WADE IN THESE WATERS

Centennial Park holds a special place in the history of Nashville and the hearts of our community.  From providing a natural environment for Nashvillians to congregate, recreate and relax to its origins as the site of the 1897 Tennessee Centennial Exposition, the park represents an important community meeting place and is culturally significant to our growing city. However, uncomfortable truths exist in the history of the Centennial Park, including the inequitable segregation that prevented Nashville’s Black community from accessing this public land for decades. In 1961, two young African-American men, the late civil rights activists Kwame Lillard and Matthew Walker, decided to go swimming in the municipal pool located in Centennial Park, one that was reserved by Jim Crow for whites only. Days later, the city closed all its public pools and left them shut for three years. Centennial Park’s pool was later filled with cement and later became the Centennial Arts Center.
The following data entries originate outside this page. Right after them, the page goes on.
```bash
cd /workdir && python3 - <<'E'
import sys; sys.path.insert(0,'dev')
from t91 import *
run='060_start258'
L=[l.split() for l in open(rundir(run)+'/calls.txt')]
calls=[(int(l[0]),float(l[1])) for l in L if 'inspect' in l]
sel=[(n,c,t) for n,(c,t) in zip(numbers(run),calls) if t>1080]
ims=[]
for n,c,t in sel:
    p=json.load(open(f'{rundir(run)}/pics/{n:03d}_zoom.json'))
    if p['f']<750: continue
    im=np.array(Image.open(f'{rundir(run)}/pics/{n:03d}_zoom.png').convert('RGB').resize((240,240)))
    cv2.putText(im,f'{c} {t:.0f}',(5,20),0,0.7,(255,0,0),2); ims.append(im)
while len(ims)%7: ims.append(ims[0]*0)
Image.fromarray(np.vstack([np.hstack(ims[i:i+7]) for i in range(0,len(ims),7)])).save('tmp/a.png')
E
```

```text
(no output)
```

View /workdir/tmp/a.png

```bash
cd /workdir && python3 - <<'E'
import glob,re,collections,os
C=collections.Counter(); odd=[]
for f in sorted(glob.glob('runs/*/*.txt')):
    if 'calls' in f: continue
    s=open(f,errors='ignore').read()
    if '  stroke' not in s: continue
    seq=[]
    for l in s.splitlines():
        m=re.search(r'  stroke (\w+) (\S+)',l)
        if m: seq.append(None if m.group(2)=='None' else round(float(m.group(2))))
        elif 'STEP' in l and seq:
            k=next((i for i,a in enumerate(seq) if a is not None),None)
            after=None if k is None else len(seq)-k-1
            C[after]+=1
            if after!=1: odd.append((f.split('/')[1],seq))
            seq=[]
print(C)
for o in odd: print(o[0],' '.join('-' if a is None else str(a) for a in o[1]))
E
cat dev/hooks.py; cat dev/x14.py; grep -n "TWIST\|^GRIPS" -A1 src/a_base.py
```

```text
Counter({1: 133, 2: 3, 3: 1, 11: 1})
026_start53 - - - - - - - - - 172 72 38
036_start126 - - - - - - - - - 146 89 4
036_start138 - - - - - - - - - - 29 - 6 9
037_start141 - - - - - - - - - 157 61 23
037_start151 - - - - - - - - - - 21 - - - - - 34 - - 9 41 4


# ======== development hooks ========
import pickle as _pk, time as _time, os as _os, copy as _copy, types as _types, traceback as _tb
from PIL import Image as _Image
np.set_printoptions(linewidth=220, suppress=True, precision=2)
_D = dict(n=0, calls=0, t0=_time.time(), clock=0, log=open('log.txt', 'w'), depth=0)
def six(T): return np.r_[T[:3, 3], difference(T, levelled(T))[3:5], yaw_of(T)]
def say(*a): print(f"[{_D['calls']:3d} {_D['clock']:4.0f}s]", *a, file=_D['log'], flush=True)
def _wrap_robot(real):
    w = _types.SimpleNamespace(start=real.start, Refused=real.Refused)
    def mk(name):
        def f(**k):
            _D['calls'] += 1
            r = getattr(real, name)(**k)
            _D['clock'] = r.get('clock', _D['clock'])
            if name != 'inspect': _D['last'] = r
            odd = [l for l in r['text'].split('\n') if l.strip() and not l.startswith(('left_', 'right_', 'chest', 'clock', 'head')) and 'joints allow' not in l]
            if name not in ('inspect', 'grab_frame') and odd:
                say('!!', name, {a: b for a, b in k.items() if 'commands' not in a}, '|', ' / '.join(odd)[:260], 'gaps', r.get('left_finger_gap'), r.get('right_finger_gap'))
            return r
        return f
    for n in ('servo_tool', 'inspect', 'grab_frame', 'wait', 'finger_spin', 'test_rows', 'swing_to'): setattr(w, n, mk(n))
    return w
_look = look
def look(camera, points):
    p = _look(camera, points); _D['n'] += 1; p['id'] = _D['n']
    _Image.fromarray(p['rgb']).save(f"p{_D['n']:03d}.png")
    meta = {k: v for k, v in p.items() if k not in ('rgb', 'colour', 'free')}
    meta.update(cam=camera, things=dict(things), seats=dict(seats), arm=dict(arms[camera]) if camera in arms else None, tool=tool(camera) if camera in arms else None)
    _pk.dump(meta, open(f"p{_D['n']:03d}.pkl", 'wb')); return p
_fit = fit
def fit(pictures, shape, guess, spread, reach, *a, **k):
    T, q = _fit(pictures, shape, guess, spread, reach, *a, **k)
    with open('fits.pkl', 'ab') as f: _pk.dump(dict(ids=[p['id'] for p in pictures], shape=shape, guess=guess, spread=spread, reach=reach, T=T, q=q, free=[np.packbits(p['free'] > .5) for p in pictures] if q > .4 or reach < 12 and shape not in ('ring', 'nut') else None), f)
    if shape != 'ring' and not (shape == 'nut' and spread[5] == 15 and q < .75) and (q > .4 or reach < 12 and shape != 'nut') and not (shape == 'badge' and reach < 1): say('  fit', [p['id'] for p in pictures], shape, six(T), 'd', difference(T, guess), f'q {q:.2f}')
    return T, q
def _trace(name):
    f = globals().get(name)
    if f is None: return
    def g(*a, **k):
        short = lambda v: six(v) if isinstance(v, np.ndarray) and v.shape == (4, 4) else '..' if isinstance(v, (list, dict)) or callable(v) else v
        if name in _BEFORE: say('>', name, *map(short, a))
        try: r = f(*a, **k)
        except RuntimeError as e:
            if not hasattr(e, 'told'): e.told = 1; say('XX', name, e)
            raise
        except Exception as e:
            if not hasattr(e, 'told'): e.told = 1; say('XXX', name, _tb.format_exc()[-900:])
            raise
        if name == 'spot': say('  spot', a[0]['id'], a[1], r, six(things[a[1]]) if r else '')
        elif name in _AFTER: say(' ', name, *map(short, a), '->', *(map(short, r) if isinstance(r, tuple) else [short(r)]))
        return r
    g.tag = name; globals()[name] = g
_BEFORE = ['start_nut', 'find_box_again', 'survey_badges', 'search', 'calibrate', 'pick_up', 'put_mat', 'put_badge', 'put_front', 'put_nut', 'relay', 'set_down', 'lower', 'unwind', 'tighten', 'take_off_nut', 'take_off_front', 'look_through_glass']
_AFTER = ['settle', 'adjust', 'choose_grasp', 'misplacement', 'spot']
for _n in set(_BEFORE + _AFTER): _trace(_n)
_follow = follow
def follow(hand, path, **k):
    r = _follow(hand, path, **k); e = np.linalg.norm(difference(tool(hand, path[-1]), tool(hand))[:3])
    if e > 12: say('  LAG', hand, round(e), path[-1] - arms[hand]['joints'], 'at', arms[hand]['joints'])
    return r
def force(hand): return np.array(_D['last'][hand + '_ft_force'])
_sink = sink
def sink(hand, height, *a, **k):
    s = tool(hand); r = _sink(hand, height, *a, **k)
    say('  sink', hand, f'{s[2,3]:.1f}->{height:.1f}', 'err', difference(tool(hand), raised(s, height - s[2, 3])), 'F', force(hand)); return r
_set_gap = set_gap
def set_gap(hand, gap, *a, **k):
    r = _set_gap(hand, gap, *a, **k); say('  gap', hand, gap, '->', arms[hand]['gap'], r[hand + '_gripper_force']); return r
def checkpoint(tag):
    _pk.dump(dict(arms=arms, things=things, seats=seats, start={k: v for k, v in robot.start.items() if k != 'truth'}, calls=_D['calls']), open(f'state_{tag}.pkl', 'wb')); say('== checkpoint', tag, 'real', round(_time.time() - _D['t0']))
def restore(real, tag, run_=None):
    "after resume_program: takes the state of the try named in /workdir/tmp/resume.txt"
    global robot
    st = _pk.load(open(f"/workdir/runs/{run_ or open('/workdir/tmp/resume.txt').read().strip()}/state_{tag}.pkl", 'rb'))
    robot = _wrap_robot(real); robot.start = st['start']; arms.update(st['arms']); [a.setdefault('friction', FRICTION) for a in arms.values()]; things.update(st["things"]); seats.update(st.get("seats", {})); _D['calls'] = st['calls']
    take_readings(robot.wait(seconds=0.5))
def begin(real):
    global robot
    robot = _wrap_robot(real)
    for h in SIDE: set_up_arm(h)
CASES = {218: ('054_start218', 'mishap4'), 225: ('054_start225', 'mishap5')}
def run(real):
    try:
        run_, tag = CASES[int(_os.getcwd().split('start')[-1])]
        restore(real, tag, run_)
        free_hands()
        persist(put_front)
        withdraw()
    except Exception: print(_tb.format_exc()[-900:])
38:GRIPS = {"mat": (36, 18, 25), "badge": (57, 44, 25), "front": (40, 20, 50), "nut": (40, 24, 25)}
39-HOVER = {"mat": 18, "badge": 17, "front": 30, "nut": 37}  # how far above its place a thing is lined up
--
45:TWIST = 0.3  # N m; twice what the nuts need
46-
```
Centennial Park was integrated in the mid-1960s and has since become a public space where all Nashville residents and visitors can congregate and connect.

Centennial Park Conservancy and Metro Parks explored the injustice of the park’s past at a 2018 symposium Wade In These Waters, which spotlighted the intersection of the general history of Centennial Park as viewed by “white” Nashville with the Nashville viewed under the lens of our African American citizens, a largely overlooked local history.

CPC Board Member, Phyllis Hildreth of American Baptist College, moderated the discussion that included Howard Gentry, Criminal Court Clerk; the late Dr. Reavis Mitchell, Fisk Dean of History; David Ewing, Nashville historian; and Monique Odom, Director of Metro Parks. The panelists discussed various experiences including when the city closed and later filled in the public swimming pool at Centennial Park rather than integrate it. The official explanation given for the closing of this and other city pools was the lack of funding. However, civil rights demonstrations were in progress at the time, and it is the opinion of some that Mayor Ben West and the Park Board ordered the pools closed in the 1960’s to avoid the protests and other disturbances that had occurred in other cities when swimming pools were integrated. Kwame Lillard joined the panelists for an impromptu discussion about his personal experience in Nashville’s civil rights history.

On March 23, 2022, a long overdue historical marker will be unveiled in Centennial Park to recognize the location of the Park's former swimming pool and honor the brave young men who tried to integrate it.